Ich habe mal für diesen Beitrag kurz recherchiert, was im Internet dazu zu finden ist. Die Süddeutsche Zeitung hat sich hier der Schutzhülle für EC- und Kreditkarten angenommen. Das Fazit: Theoretisch lässt sich ein Betrag von 25 Euro kontaktlos und unbemerkt vom Besitzer von einer EC- oder Kreditkarte per NFC abbuchen. Aber damit wird der Empfänger der Zahlung (im obigen Tweet ist das der Besitzer eines Ladens) offenbart. Das Abziehen der Kartendaten, um damit in einem Online-Shop einzukaufen, ist nicht möglich.

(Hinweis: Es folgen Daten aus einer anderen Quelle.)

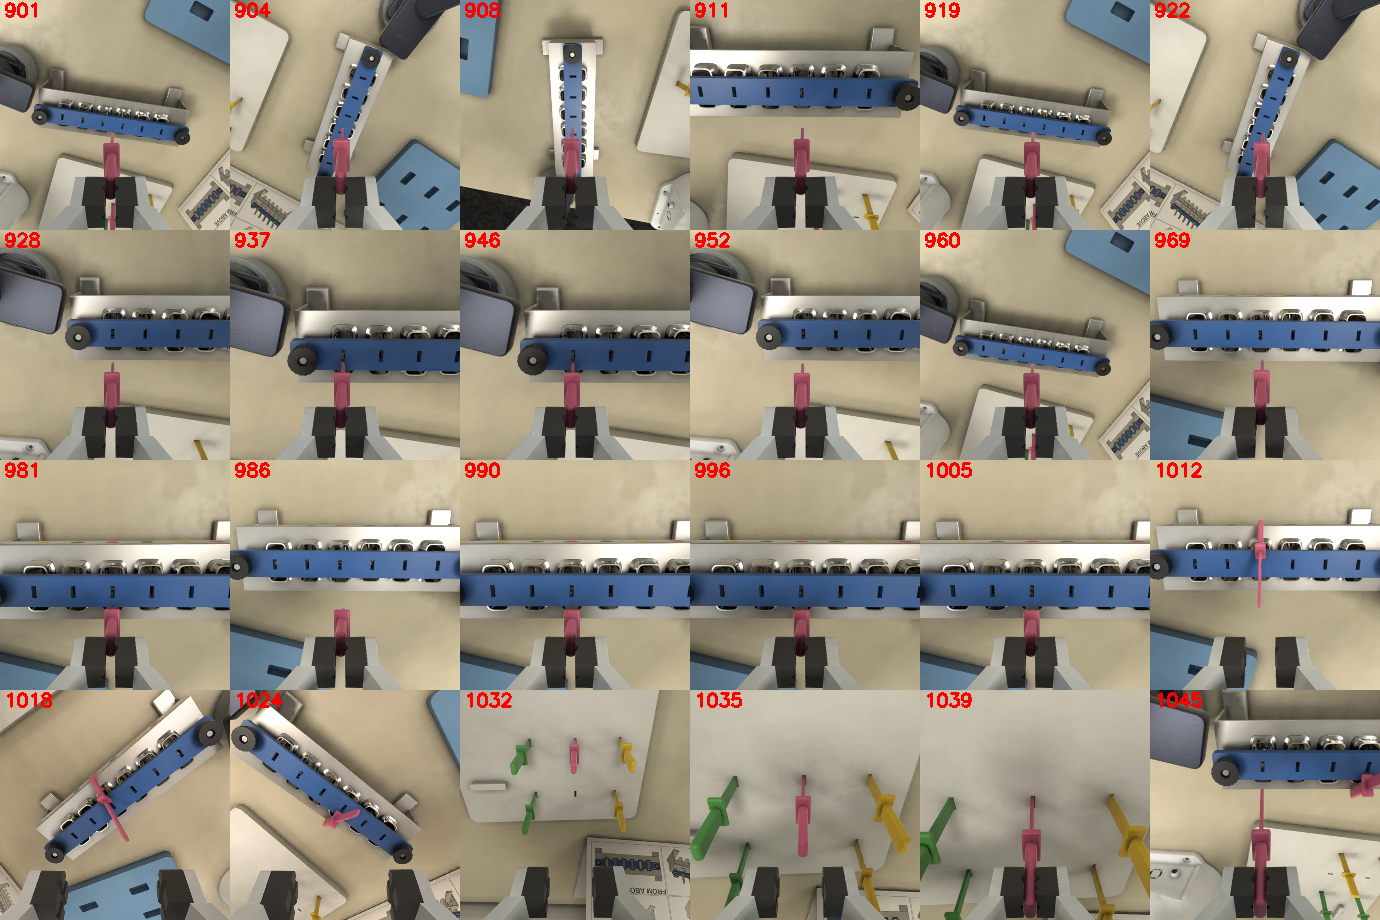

Praktisch scheitert das Auslesen der NFC-Daten der Karten aber auch daran, dass in einem Geldbeutel oft noch Münzen enthalten sind. Diese Münzen oder mehrere EC- und Kreditkarten wirken wie Störer, so dass das Auslesen nicht klappt. Ähnliche die die Süddeutsche Zeitung sieht es auch dieser Artikel – es sind eigentlich keine Fälle in der Praxis bekannt, wo Karten über NFC unbemerkt vom Empfänger mit Buchungen für Fremdeinkäufe belastet worden.